8. What is an 1135 waiver?
Answer [ +]
Section 1135 waivers are authorized by the Social Security Act
and are applicable only in the ‘emergency area’ during the ‘emergency
period’ as outlined in the declarations. An emergency area and
period is where and when there is: a) an emergency or disaster
declared by the President pursuant to the National Emergencies
Act or the Stafford Act, and b) a public health emergency declared
by the Secretary. The waiver lists types of requirements that
can be waived or modified to assist states in providing surge
capacity such as waiver or modification of bed limits for critical
access hospitals. When the Secretary issues an 1135 waiver,
hospitals and other entities usually work with HHS Regional
Centers for Medicare and Medicaid Services (CMS) officials to
seek specific waivers or modifications on a case-by-case basis.
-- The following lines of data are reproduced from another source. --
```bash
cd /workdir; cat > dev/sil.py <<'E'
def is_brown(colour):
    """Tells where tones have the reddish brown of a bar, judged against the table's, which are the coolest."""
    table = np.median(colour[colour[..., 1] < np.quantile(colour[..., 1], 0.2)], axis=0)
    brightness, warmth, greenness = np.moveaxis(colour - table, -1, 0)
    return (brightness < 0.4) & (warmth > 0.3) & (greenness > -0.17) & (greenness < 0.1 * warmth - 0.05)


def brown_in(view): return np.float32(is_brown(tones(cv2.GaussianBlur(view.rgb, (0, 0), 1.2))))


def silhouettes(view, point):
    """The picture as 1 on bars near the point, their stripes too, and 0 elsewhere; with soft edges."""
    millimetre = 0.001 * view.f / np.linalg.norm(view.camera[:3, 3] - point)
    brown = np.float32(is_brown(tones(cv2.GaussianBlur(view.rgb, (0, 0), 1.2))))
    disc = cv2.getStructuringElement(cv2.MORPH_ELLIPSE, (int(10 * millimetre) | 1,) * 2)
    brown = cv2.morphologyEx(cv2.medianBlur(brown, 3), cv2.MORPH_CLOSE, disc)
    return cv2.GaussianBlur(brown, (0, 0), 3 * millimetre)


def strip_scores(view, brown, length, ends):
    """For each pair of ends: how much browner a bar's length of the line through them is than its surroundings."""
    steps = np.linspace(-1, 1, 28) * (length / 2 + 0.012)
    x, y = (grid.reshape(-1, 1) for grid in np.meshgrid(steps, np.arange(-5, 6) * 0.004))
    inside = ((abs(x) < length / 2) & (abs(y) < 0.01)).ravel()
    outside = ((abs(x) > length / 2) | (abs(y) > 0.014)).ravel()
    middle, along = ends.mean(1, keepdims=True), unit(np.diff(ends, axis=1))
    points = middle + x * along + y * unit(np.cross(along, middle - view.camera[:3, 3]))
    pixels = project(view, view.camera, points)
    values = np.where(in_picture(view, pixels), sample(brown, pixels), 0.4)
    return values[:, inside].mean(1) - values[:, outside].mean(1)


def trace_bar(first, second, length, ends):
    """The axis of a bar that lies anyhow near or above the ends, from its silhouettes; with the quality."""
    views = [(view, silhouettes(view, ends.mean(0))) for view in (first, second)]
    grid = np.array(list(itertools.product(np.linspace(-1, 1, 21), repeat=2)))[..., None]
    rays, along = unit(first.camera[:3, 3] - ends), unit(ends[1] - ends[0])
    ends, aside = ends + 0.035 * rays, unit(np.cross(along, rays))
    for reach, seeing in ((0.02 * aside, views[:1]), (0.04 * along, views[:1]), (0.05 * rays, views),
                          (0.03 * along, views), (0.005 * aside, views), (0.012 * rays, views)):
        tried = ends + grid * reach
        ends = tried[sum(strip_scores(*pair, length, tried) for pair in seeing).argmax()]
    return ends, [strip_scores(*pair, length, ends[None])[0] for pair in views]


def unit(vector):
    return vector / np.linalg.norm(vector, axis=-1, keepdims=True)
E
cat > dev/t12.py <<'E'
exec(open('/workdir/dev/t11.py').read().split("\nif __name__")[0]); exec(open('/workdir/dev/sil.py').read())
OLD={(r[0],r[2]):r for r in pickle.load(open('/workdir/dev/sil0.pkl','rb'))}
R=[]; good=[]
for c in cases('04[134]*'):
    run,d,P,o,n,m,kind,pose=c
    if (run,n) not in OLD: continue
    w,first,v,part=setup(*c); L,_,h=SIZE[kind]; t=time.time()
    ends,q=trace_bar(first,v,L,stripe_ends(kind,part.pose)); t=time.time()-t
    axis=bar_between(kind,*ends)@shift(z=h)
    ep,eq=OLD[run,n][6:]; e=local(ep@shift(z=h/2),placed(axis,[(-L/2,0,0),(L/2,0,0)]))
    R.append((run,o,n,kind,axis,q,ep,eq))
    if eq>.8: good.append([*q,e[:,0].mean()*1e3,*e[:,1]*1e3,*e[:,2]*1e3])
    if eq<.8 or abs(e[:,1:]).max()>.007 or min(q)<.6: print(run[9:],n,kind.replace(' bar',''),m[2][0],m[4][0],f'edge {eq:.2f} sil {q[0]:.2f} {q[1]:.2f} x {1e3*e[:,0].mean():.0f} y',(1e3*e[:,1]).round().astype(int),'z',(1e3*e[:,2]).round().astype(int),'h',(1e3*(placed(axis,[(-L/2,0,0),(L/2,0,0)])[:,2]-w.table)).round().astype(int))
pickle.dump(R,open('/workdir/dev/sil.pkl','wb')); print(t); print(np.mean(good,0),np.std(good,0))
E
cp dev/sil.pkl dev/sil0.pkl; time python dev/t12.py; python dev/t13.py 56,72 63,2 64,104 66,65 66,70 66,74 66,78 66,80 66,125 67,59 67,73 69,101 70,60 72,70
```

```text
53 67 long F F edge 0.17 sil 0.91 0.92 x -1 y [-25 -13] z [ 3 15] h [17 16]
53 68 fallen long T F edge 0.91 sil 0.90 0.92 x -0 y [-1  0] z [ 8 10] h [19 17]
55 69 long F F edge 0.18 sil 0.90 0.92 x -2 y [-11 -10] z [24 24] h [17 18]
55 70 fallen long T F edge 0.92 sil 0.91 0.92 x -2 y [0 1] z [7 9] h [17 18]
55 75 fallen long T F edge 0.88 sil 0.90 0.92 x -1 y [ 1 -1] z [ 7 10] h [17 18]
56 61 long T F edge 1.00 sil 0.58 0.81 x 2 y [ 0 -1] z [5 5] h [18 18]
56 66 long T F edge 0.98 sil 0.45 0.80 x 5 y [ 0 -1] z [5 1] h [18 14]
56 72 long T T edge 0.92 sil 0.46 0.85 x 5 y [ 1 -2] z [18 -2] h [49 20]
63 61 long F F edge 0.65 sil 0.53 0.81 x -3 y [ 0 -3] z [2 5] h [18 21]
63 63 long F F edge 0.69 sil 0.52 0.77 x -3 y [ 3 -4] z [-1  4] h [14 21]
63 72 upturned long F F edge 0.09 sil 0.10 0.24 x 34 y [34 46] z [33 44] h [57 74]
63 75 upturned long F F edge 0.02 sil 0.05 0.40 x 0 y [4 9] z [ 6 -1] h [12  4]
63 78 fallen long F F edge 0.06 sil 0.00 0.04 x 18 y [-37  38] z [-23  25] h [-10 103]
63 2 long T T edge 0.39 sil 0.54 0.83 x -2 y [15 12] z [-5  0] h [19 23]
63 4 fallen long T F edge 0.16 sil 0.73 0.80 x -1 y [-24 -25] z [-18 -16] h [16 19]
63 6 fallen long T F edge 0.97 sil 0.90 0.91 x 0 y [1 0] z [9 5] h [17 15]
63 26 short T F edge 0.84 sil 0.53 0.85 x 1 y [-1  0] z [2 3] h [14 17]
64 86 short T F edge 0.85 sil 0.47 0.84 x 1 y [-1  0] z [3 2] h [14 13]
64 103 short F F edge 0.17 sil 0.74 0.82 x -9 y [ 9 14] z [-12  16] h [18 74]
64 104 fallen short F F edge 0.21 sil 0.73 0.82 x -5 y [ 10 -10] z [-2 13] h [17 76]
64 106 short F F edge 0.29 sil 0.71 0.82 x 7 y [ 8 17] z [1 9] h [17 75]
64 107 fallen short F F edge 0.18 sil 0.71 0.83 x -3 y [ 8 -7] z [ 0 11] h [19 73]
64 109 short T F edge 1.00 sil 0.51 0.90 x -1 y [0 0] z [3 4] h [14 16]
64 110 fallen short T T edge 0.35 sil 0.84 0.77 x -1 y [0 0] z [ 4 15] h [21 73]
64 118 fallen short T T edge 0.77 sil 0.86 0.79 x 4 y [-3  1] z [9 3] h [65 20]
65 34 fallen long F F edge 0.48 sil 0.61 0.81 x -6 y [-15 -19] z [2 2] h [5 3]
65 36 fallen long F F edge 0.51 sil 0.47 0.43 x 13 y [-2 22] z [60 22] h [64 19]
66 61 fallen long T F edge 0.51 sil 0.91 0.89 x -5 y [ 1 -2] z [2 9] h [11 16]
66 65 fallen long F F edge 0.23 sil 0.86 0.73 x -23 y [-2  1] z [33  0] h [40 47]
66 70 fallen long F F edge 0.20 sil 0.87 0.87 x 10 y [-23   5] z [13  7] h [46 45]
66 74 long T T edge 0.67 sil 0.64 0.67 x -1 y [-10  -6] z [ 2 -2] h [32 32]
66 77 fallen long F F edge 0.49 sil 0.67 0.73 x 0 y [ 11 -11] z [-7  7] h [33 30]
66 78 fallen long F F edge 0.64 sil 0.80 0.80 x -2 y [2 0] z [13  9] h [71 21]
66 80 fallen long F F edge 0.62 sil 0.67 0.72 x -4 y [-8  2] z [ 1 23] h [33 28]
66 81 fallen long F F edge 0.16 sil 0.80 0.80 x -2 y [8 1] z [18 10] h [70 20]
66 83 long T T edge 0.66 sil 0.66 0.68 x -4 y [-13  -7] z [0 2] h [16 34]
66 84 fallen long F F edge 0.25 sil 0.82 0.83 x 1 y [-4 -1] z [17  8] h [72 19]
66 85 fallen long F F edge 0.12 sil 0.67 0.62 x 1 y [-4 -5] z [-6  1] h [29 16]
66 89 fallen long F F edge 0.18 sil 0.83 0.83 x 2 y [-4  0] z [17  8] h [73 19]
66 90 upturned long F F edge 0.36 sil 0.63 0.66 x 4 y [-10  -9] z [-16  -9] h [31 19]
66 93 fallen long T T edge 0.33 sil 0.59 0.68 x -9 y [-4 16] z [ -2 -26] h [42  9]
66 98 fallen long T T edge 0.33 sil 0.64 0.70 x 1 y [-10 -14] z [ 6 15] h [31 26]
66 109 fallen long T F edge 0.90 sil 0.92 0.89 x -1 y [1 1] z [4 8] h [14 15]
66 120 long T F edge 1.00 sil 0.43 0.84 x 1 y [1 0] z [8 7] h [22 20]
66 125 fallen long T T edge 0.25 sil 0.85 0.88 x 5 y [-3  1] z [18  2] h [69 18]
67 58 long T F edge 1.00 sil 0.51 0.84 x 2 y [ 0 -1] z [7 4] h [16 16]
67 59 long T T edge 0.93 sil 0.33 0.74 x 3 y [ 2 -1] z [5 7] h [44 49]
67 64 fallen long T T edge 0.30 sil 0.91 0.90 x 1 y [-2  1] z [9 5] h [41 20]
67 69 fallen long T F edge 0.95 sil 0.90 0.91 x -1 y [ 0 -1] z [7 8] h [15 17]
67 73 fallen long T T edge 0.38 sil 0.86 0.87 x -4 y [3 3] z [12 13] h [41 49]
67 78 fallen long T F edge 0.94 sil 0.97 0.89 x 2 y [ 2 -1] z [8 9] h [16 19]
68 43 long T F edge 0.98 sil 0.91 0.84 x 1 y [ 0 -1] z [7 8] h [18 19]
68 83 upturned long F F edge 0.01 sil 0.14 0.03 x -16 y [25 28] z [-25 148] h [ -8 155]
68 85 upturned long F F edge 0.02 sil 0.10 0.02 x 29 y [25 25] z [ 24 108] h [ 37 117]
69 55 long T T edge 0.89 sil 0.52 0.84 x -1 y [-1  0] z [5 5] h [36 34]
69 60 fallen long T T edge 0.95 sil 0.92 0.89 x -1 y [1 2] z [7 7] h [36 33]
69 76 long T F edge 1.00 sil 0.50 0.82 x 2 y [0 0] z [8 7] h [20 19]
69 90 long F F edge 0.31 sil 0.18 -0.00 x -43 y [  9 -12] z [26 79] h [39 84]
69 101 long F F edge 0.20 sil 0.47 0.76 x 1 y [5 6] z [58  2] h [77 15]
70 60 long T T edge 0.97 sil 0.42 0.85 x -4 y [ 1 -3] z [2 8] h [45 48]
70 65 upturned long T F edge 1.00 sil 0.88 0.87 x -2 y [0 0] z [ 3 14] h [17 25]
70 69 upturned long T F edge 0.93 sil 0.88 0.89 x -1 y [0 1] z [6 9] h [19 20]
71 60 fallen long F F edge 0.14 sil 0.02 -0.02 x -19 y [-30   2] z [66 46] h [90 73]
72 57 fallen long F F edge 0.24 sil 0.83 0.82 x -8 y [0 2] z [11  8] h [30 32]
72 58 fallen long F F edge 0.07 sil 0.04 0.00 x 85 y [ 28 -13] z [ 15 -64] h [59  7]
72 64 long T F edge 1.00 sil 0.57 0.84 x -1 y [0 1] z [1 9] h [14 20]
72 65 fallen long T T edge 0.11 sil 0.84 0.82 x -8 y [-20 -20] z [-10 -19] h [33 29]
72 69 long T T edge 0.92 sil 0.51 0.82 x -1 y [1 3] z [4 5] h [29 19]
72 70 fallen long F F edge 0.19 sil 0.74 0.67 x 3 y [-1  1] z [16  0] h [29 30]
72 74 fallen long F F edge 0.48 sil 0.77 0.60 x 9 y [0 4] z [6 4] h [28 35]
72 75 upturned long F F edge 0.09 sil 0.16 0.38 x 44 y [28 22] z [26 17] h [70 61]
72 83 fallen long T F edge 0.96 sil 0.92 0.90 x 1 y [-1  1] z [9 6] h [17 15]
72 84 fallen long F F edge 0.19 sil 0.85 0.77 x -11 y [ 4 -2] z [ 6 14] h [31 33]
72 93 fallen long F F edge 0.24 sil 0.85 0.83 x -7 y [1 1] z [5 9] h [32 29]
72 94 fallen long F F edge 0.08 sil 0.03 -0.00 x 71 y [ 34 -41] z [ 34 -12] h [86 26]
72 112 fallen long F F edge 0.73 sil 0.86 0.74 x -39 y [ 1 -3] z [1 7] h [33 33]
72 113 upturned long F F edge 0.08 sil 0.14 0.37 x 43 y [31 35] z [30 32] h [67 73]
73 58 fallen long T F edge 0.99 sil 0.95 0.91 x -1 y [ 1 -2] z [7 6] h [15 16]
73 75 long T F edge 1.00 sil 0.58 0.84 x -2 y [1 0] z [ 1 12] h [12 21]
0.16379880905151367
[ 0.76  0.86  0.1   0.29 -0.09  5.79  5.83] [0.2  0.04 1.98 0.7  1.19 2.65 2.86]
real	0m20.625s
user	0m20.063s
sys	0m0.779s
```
Certain Emergency Medical Treatment and Labor Act (EMTALA) sanctions
and Health Insurance Portability and Accountability Act (HIPAA)
sanctions that can be waived for just a short time. This is
not a waiver of HIPAA in its entirety. The waiver of HIPAA sanctions
and non-pandemic infectious disease related waivers of sanctions
under EMTALA are limited to a 72 hour period beginning upon
implementation of a hospital disaster protocol.
9. When the Secretary issues an 1135 waiver, what Medicare, Medicaid,
CHIP, and HIPAA requirements may be temporarily waived or modified?
Answer [ +]
Under Section 1135, the following Medicare, Medicaid, CHIP and
HIPAA requirements may be waived or modified:
- Conditions of participation or other certification requirements,
or program participation and similar requirements for individual
providers or types of providers.
- Pre-approval requirements for providers or health care
items or services.
- Requirements that physicians and other health care professionals
hold licenses in the state in which they provide services
if they have a license from another state and are not affirmatively
barred from practice in that state or any state in the emergency
area (note however, that this waiver is for the purposes
of Medicare, Medicaid, and CHIP reimbursement only – states
determine whether a non-federal provider is authorized to
provide services in the state without state licensure).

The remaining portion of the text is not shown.